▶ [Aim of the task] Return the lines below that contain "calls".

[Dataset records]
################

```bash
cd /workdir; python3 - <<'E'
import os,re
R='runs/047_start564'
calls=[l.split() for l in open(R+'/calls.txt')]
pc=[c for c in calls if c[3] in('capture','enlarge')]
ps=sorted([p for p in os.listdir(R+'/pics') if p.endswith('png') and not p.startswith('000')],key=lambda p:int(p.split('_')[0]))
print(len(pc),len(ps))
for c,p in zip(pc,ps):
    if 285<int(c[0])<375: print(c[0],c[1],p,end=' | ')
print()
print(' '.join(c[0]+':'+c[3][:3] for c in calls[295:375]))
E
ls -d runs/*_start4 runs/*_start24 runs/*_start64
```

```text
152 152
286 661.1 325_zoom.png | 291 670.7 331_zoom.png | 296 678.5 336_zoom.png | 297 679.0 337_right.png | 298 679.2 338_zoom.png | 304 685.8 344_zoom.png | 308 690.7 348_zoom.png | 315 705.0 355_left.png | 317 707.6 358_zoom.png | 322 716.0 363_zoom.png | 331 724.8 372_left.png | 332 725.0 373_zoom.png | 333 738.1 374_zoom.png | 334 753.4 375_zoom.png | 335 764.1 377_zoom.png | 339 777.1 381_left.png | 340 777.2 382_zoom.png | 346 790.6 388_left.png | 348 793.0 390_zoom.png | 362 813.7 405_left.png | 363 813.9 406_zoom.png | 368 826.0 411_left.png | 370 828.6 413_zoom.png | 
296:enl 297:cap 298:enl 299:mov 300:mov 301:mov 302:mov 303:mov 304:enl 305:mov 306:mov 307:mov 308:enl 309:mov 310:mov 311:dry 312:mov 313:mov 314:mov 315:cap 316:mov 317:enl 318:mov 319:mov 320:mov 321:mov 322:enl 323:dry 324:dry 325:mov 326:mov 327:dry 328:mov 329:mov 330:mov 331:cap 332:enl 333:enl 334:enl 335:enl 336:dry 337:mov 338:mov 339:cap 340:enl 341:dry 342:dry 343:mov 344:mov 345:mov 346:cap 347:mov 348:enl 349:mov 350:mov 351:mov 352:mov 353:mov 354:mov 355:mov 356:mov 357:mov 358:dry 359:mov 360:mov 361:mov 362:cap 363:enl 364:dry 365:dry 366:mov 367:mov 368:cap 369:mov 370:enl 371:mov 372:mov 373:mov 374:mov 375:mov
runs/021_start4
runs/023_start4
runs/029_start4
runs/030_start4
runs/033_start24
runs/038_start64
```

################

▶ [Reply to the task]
calls=[l.split() for l in open(R+'/calls.txt')]
pc=[c for c in calls if c[3] in('capture','enlarge')]
print(' '.join(c[0]+':'+c[3][:3] for c in calls[295:375]))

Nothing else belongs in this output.